I would sure get upset if when I ran "ls" in the long skinny window
on my DMD, it didn't print the file names one per line.  You are
making the same mistake that a lot of the more crufty BSD software
has made, namely:  assuming an overly-restrictive model of how the
software is to be used.

kk@cbrma.UUCP (08/04/85)

From: cbrma!kk

> > If you're referring to the S3 terminal driver, from Bell's standpoint they
> > didn't break anything.  it's compatible with UNIX 2.0 (or PWB/UNIX 2.0 or
> > whatever the hell the release before UNIX 3.0 was).  The trouble is that the
> > release that went out the door before System III was V7, not UNIX 2.0, which
> > means the S3 driver's backward compatibility with UNIX 2.0 is totally
> > useless to anybody outside the former Bell System.

> And since most real UNICES are V7 derived, what does that say about Bell?

Um, I'd like to bring this point in question for just a second.  Although I
work for Bell, I am neither (a) defending my company nor (b) trying to convince
anybody that S3/S5 is better/worse than BSD/V7.  I just want to question the
statement that most UNICES are V7-derived.  This is basically
numbers-juggling, since the complaint is based on `most UNICES.'

I work at Columbus Bell Labs.  My department has something like 60 people in
it.  We have 2 VAX 780s, 2 PDP-11/70s, 1 3B, 7 PDP-11/73s, 6 PDP-11/23+'s,
and 6-or-so PDP-11/23s.  My understanding (more or less confirmed by my
local sysadmin) is that my department is not particularly equipment-rich with
respect to processors.  All of our processors run USG Unix systems, i.e., S3
or S5.  There are, in turn, around 550 people (last I heard) working here at
Columbus BL.  Scaling up my department's systems to account for the rest of
the systems at this location means that there are in the vicinity of
200 processors running Unix systems around here.

It is of course important that not all of them are running USG Unix systems;
the obvious case in point is that Mark Horton works (lives?) somewhere on the
next floor down, and his department works primarily with BSD, I guess; knock
off a dozen processors for those VAXen and SUNs, and maybe another half dozen
for some other department's systems that I don't know anything about.  But I
think the wide majority can be said to be running non-BSD stuff.

My major point is this:  Columbus is far from the largest of the Bell Labs
locations; we're only a `branch' location anyway.  There are something like
5000 people in the Indian Hill area, and I don't even want to guess who's in
NJ.  I'm aware of a sysadmin in Indian Hill who has responsibility for 28 VAXen
on one floor alone.  Try scaling those kinds of numbers up to account for
who's running what version of the Unix system; I think it'll alarm you.
Thus, I don't think it's reasonable or fair to say that most Unix systems
are V7-derived.  Just dealing with our own internal systems, it's nowhere
near true, and I haven't even made the faintest attempt to consider outside
customers who are buying S5 at a substantial pace.  And, further, maintaining
compatibility for all those folks who were doing things in UNIX 2.0 or
PWB/UNIX x.x (long, long before I showed up here) was a substantial concern.

Just a thought for reflection...someone will probably flame me anyway with
`Yeah, but my company runs these <n> Widget-62s that are so popular and use
BSD'...sigh.

[This is probably completely unrelated to company position, of course.]
--
Karl Kleinpaste

sambo@ukma.UUCP (Father of micro-S) (08/05/85)

In article <408@brl-tgr.ARPA> gwyn@brl-tgr.ARPA (Doug Gwyn <gwyn>) writes:
>> The only thing terrible about ls -C is that it ought to be the default for
>> CRTs.

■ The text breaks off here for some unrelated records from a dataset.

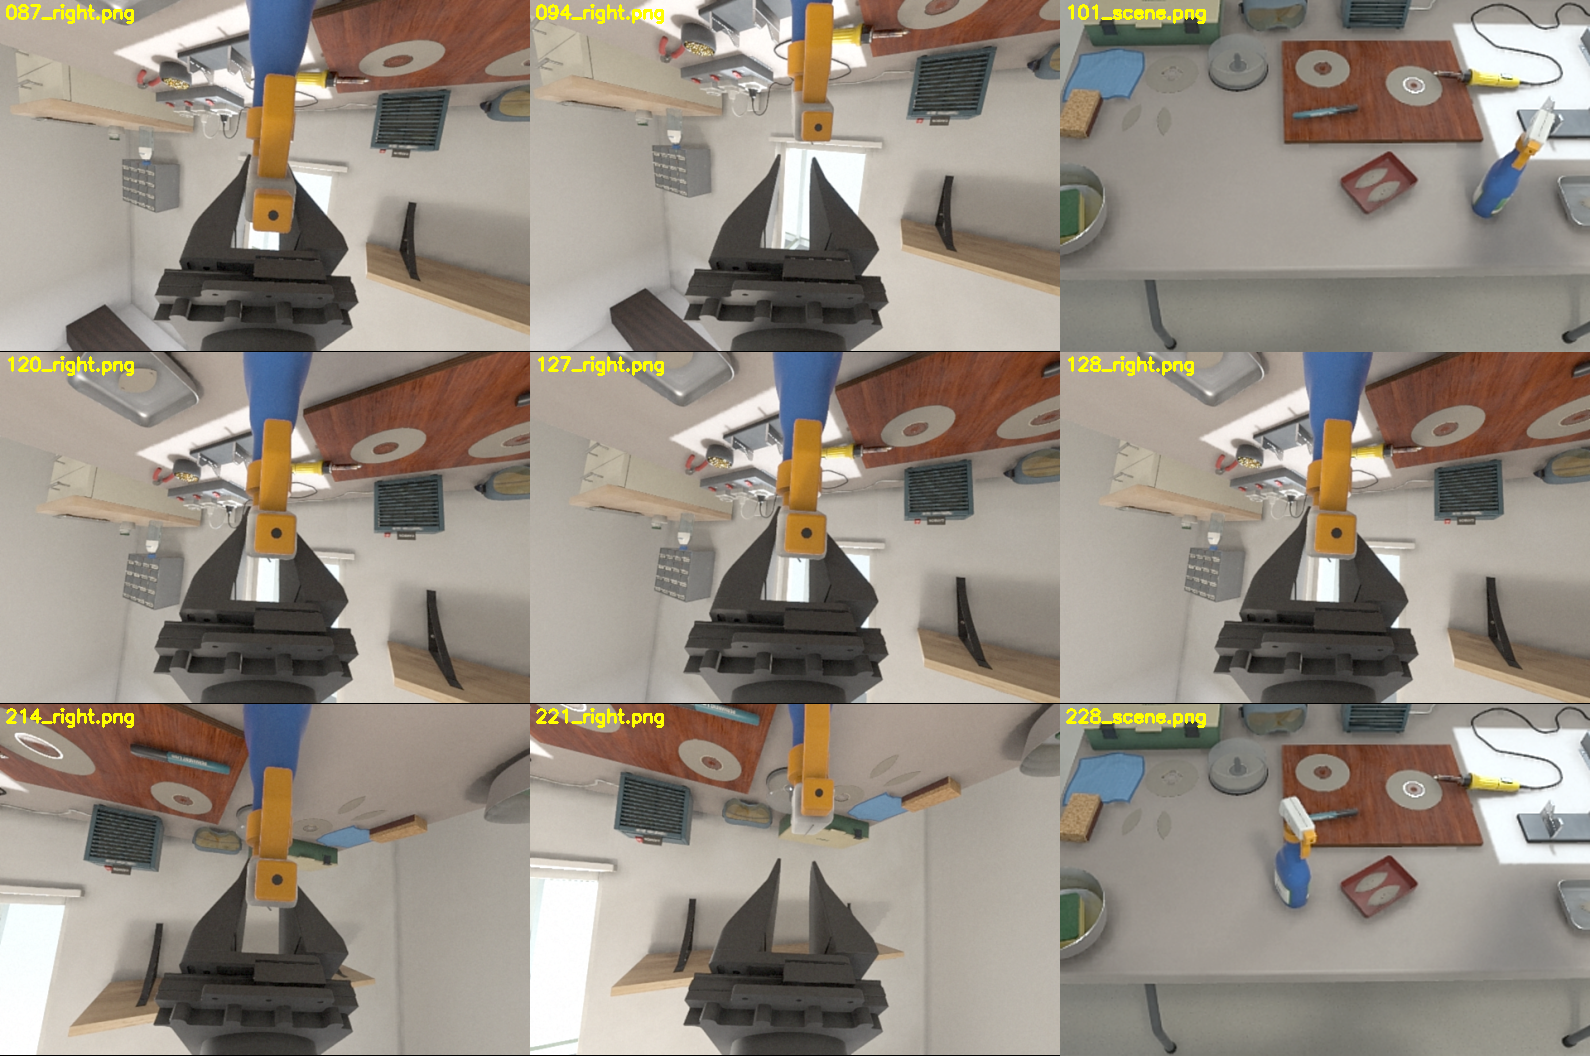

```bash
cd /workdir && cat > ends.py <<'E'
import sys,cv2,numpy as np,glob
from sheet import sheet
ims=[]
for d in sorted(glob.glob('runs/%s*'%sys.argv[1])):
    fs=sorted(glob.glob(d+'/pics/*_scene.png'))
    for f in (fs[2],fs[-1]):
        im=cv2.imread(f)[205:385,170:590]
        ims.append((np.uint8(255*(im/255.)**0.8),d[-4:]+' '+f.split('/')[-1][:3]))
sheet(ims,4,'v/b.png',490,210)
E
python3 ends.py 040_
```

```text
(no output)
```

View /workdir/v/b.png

USG ls _requires_ the "-C" to get the multiple columns, which _is_
>> brain damaged.
>
>I would sure get upset if when I ran "ls" in the long skinny window
>on my DMD, it didn't print the file names one per line.

So make ls check the width of the window, and do multi-column if possible
according to the width of the window.
-----------------------------------------
Samuel A. Figueroa, Dept. of CS, Univ. of KY, Lexington, KY  40506-0027
ARPA: ukma!sambo<@ANL-MCS>, or sambo%ukma.uucp@anl-mcs.arpa,
      or even anlams!ukma!sambo@ucbvax.arpa
UUCP: {ucbvax,unmvax,boulder,oddjob}!anlams!ukma!sambo,
      or cbosgd!ukma!sambo

	"Micro-S is great, if only people would start using it."

heiby@cuae2.UUCP (Ron Heiby) (08/05/85)

I guess that's what I deserve for following up to an article
cross-posted with net.unix-wizards (trash dump).  Really, I'm very
sorry that I started a religious battle (or two or three) on V7 vs.
4BSD vs. SysV vs. .....  P-leeeeease read what I say and assume that
I mean it if I don't use a smiley face.

I made a remark about the different orientation of a research /
teaching organization vs. a commercial computer vendor and suddenly
I was accused of bad-mouthing products that had adapted software
developed by the research / teaching organization.  I made a remark
that ulimit could be used in direct response to someone who asked
about how to control / test "buggy software".  I did NOT recommend
that a small ulimit be used for database applications, nor did I
recommend that it be a low value by default in all cases, nor did I
suggest that it was a panacea that eliminated the need for other
disk usage tracking and control tools.  Good grief!

Can we drop all this now and get on to something worthwhile?  Or
maybe we can at least leave the religious debates in
net.unix-wizards and obviate the need for a mod.micro.att.
-- 
Ron Heiby	heiby@cuae2.UUCP	(via ihnp4)
AT&T-IS, /app/eng, Lisle, IL	(312) 810-6109

wcs@ho95e.UUCP (x0705) (08/05/85)

> > The only thing terrible about ls -C is that it ought to be the default for
> > CRTs. USG ls _requires_ the "-C" to get the multiple columns, which _is_
> > brain damaged.
> 
> I would sure get upset if when I ran "ls" in the long skinny window
> on my DMD, it didn't print the file names one per line.  You are
> making the same mistake that a lot of the more crufty BSD software
> has made, namely:  assuming an overly-restrictive model of how the
> software is to be used.

Actually, the SVR2 ls -C looks at the COLUMNS variable to find out how much
space is available, and adjusts the number of columns accordingly.
The 4.1BSD ls checked whether isatty(stdout), and set the output to single or
multi-column accordingly; I always hated that since I normally wanted
multi-column all the time.
-- 
## Bill Stewart, AT&T Bell Labs, Holmdel NJ 1-201-949-0705 ihnp4!ho95c!wcs

peter@kitty.UUCP (Peter DaSilva) (08/05/85)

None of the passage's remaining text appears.